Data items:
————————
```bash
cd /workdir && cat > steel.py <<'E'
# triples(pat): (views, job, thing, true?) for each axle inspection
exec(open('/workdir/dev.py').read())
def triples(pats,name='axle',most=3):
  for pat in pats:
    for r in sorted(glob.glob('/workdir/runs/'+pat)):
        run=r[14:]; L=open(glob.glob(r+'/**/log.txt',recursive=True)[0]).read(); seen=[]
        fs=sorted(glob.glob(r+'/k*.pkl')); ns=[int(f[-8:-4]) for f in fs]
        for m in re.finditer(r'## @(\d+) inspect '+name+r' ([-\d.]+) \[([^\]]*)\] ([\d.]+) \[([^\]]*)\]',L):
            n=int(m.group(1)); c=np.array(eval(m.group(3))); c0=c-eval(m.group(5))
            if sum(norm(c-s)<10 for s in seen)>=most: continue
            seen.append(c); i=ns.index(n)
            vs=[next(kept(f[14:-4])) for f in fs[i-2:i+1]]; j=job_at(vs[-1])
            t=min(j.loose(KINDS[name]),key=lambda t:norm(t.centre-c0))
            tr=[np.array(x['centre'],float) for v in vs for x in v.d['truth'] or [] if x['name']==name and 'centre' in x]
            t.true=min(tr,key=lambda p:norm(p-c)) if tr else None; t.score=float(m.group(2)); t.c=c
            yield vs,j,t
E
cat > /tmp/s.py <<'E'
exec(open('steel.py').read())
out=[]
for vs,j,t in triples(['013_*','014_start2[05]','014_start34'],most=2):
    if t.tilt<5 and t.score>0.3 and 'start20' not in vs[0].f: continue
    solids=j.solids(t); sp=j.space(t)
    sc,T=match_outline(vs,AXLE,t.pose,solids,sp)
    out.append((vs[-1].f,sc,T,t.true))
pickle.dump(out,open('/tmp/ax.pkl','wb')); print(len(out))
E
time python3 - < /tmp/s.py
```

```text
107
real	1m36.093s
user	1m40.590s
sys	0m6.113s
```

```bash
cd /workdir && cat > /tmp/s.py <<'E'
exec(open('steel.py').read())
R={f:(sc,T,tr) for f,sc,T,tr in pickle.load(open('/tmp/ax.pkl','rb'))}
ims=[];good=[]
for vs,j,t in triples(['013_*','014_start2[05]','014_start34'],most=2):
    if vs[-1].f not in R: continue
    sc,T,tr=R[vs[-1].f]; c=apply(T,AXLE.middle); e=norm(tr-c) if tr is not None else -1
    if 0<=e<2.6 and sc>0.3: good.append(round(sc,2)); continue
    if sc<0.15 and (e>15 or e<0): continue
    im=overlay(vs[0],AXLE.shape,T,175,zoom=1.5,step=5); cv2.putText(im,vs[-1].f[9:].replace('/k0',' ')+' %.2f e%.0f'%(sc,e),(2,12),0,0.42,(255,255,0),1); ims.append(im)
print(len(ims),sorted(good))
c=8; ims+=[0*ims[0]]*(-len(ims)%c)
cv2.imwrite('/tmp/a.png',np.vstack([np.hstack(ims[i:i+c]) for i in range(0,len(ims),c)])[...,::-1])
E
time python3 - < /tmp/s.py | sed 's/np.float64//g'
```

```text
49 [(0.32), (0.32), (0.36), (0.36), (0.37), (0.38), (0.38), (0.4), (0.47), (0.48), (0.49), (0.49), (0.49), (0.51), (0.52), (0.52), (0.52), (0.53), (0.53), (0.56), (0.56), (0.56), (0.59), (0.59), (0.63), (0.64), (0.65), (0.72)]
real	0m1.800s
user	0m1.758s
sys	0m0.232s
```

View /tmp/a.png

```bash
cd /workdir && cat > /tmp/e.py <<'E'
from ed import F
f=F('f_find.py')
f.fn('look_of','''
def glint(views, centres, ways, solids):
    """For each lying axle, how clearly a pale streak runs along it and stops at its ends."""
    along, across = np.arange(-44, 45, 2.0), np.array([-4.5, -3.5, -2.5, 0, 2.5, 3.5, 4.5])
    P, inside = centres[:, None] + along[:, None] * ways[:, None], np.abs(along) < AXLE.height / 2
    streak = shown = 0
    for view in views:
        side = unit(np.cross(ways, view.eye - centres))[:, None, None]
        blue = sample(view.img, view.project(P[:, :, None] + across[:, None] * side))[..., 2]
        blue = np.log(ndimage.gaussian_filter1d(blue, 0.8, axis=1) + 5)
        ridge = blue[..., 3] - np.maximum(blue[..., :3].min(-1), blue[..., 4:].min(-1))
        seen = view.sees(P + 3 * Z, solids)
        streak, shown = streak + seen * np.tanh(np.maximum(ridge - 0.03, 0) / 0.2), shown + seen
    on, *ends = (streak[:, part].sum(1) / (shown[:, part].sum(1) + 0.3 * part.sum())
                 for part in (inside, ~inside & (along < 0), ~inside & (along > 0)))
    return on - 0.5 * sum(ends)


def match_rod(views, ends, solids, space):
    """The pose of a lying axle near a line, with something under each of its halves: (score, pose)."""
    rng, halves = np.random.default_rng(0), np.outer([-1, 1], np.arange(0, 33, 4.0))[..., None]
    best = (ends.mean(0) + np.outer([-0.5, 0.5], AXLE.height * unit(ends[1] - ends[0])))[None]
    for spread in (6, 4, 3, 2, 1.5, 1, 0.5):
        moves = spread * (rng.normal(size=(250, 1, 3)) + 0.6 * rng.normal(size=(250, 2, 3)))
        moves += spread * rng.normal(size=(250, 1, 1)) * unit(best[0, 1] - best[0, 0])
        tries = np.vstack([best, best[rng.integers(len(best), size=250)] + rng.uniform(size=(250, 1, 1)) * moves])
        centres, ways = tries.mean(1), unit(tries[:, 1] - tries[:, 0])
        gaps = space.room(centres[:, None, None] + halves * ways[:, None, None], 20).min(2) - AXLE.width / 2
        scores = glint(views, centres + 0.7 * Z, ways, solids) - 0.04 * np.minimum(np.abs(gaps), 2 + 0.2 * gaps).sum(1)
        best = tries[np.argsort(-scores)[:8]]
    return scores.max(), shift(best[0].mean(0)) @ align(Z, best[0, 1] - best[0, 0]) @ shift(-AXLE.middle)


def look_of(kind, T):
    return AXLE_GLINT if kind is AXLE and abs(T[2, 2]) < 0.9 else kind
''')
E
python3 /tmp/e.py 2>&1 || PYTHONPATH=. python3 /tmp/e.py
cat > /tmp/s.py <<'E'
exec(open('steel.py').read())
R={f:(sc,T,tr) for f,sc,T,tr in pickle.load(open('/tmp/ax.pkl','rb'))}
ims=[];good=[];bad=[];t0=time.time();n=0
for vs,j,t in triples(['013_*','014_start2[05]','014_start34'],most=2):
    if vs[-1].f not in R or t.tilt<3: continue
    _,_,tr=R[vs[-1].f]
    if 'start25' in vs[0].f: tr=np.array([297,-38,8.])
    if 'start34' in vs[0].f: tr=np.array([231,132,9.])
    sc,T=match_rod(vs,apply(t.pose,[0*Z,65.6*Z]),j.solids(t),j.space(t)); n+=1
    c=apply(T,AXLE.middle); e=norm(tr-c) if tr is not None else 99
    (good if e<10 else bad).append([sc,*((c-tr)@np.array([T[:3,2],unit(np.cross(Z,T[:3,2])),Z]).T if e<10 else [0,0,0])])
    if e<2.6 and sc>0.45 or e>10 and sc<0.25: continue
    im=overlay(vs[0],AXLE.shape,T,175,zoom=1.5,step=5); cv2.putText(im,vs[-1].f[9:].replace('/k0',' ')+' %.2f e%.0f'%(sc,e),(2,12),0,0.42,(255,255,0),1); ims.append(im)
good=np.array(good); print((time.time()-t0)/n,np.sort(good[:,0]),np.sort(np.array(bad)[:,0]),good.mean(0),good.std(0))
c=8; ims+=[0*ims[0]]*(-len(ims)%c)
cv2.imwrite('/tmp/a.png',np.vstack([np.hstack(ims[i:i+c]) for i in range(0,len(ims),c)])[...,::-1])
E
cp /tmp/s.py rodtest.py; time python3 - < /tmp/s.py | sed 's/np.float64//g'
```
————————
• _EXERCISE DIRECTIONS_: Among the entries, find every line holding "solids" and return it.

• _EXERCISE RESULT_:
    solids=j.solids(t); sp=j.space(t)
    sc,T=match_outline(vs,AXLE,t.pose,solids,sp)
def glint(views, centres, ways, solids):
        seen = view.sees(P + 3 * Z, solids)
def match_rod(views, ends, solids, space):
        scores = glint(views, centres + 0.7 * Z, ways, solids) - 0.04 * np.minimum(np.abs(gaps), 2 + 0.2 * gaps).sum(1)
    sc,T=match_rod(vs,apply(t.pose,[0*Z,65.6*Z]),j.solids(t),j.space(t)); n+=1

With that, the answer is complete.